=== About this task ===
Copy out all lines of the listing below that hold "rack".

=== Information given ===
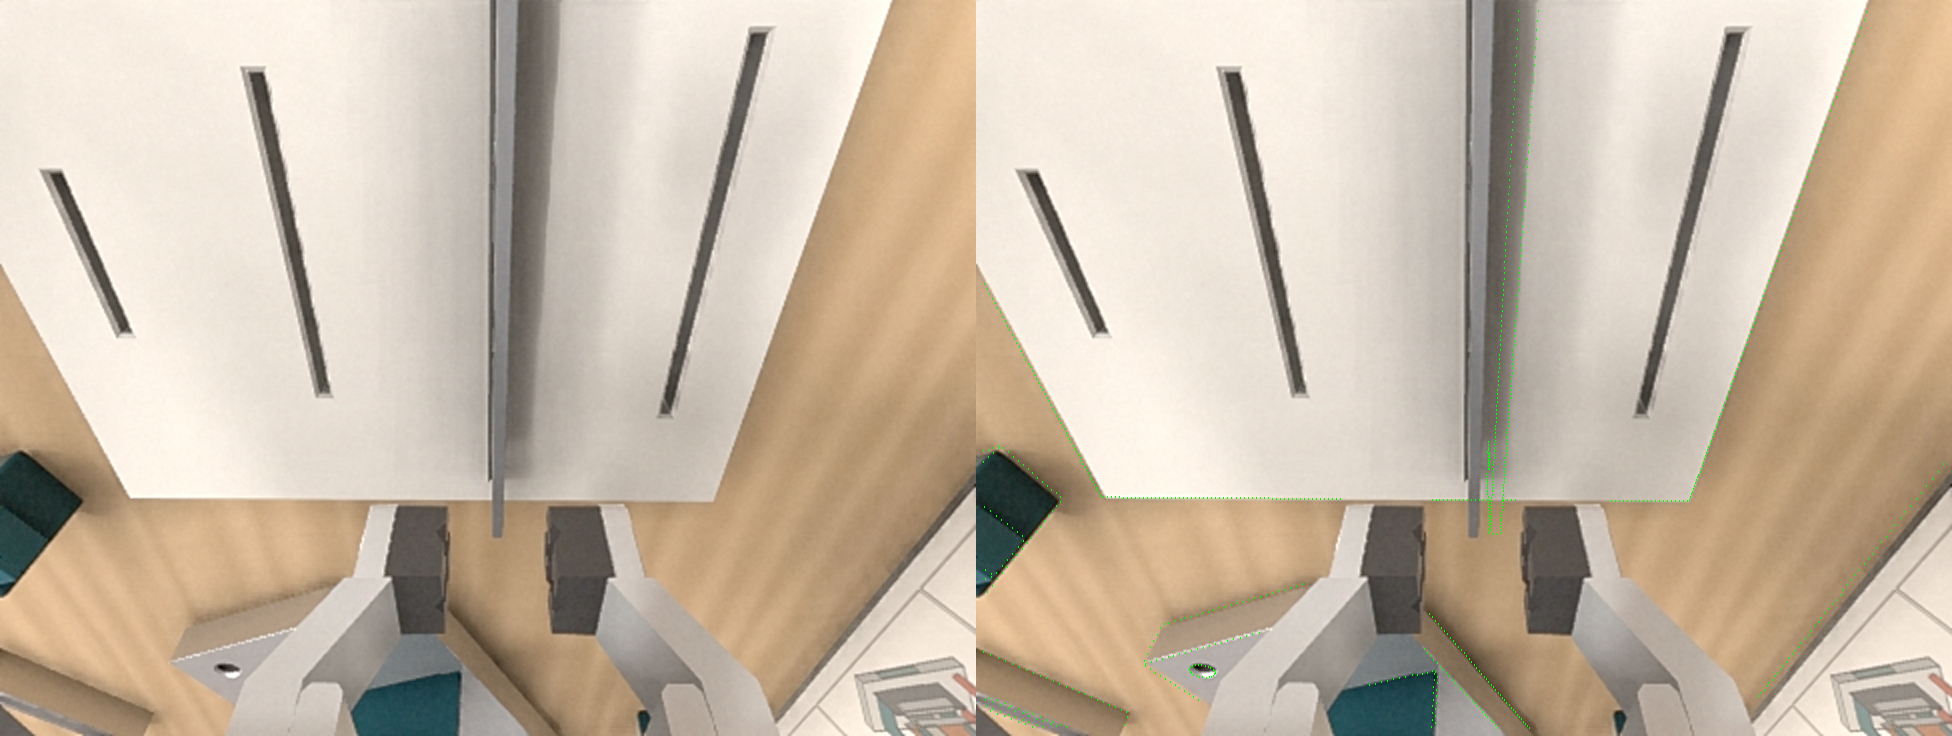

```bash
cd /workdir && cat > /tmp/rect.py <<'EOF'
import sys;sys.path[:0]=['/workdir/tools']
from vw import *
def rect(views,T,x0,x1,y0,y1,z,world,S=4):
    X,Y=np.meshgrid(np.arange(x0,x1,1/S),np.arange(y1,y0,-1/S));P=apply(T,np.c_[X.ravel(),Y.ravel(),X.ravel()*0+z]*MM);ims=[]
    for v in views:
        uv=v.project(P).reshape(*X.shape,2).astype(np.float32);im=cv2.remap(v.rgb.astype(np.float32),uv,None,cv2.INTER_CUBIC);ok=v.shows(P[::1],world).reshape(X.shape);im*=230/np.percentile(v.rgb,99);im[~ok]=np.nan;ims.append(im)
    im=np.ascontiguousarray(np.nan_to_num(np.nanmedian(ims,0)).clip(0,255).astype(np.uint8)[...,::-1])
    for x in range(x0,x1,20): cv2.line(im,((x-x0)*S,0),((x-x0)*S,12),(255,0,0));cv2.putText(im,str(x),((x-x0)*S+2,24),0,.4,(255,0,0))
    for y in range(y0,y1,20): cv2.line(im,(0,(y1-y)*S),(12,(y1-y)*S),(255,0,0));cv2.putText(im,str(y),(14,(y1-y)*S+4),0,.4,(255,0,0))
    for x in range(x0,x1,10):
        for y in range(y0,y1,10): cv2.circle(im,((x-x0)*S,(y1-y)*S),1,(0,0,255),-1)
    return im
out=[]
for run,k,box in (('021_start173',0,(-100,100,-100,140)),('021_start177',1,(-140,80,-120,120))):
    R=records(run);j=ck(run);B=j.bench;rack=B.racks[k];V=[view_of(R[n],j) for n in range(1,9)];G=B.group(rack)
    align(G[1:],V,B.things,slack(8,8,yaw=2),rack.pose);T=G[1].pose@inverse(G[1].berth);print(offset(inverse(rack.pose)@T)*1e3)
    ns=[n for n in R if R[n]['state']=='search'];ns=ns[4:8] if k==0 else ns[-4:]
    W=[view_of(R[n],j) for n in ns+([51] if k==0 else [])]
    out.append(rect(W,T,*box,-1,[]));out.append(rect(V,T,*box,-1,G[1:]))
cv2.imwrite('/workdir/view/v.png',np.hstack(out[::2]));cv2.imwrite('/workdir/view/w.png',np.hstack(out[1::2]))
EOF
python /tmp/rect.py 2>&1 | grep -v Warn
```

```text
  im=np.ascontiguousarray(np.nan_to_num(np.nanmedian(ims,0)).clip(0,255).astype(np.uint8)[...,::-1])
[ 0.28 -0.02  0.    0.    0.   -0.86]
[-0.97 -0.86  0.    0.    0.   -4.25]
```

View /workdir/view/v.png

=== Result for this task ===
    R=records(run);j=ck(run);B=j.bench;rack=B.racks[k];V=[view_of(R[n],j) for n in range(1,9)];G=B.group(rack)
    align(G[1:],V,B.things,slack(8,8,yaw=2),rack.pose);T=G[1].pose@inverse(G[1].berth);print(offset(inverse(rack.pose)@T)*1e3)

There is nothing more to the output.